Vários anos atrás um homem bateu à porta frontal de casa, era início de noite. Eu e meus irmãos éramos crianças e adolescentes, mas já fazíamos tarefas no turno inverso ao período escolar para ganhar uma grana e ajudar nas despesas do lar. Dona Nilza minha mãe foi atender, do lado de fora um sujeito aos prantos segurava um papel que dizia ser um receituário médico, na outra mão trazia um punhado de moedas. Dizia que seu filho estava muito doente, o médico havia prescrito uma medicação, como ele não tinha o dinheiro estava batendo de porta em porta, “desesperado” em busca de doações para poder medicar a criança. Eram tempos bem difíceis para nós. A mãe sempre teve um coração muito bondoso, quem a conhece pessoalmente sabe disso. Ela foi até sua bolsa e catou algumas moedas, que nos fariam falta e, comovida, alcançou ao homem, que agradeceu e se despediu. Eu e meu irmão Júlio Antônio fomos até a esquina próximo de nossa casa e nos deparamos com o sujeito na mesa de um bar e armazém que à época era tocado por Armindo Vieira e sua esposa Marieta; estava bebendo. Ou seja, inventou uma história falsa, abusou da boa vontade alheia e tirou dinheiro de pessoas pobres com o único intuito de beber. Isso ocorreu há quase quarenta anos, até hoje não me esqueci, provavelmente jamais sairá da parede da memória a insólita situação vivida.
Continuamos tendo muita dó pelas pessoas que por razões diversas não podem se alimentar de forma adequada, mas ainda existem pessoas de má fé que manipulam a sensibilidade humana para satisfazer desejos desnecessários para a essencialidade existencial.
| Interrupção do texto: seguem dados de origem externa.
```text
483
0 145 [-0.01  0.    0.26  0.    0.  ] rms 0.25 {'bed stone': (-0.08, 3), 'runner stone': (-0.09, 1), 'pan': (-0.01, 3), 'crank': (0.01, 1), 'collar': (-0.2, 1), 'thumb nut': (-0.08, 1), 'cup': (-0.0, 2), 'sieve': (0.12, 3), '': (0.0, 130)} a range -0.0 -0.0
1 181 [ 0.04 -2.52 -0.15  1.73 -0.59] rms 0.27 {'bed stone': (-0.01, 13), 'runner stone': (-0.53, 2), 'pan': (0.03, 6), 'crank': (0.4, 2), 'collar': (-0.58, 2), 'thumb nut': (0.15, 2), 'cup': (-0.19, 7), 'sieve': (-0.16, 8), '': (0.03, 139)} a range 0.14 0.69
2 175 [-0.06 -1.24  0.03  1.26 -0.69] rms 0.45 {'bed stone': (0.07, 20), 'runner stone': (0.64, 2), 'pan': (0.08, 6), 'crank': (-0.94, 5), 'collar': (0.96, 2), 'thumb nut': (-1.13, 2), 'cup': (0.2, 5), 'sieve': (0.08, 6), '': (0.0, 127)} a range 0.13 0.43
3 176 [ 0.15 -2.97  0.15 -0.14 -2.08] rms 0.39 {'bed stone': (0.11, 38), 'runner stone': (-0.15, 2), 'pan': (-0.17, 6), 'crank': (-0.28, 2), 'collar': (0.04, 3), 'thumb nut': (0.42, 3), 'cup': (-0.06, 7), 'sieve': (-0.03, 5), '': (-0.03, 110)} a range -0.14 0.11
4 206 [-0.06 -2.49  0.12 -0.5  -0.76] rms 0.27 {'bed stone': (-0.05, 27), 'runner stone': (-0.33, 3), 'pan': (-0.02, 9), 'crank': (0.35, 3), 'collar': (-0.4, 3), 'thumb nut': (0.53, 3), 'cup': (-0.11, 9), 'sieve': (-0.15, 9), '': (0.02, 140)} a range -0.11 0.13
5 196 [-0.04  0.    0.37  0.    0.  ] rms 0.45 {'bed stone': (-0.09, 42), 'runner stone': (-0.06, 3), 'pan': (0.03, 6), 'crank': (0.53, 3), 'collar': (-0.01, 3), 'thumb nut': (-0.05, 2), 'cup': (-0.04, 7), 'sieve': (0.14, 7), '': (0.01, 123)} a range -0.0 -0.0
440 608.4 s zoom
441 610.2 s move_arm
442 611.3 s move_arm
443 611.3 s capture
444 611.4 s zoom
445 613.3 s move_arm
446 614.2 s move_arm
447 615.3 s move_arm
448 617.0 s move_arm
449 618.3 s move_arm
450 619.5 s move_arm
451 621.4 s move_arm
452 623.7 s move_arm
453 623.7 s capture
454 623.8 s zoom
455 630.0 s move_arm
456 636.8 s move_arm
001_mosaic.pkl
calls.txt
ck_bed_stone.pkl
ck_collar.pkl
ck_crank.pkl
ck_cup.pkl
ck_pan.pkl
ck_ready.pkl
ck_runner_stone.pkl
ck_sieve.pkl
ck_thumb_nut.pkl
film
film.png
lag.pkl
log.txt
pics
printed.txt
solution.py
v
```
Certa vez um homem pediu uma ajuda para uma vizinha nossa, disse que estava com fome. Ela se lembrou que sua irmã havia comprado um pão de forma, sem saber que ela também estava trazendo um do supermercado. Ela então embalou o pão numa sacola, quando foi alcançar ao pedinte ouviu: “Isso é pão. Pão eu tenho em casa”. Queria dinheiro, não estava com fome. Existe uma expressão que está amparada na religiosidade para promover referência ao desjejum necessário para nossa sobrevivência: o pão nosso de cada dia.
De forma que a necessidade básica se confunde com desejos excusos, você nunca sabe quando a precisão realmente se enquadra no essencial. Continua muito difícil ajudar, infelizmente.
Um amigo já de longa data lembra de um tempo em que ajudava muitas pessoas. Comprava cestas-básicas e entregava na periferia, numa época em que a nomenclatura “Vila” ainda era aplicada. No dia posterior à entrega não havia mais nada em algumas residências, a comida tinha sido trocada por cachaça e as crianças continuavam passando fome.
Não estou dizendo que não precisamos ajudar, não me interpretem mal. É que existe muitas falcatruas até nos pedidos de socorro. No fim das contas, muitas vezes quem realmente precisa e está impossibilitado dentro das necessidades vitais fica sem receber a ajuda que foi repassada para lobos travestidos de cordeiros.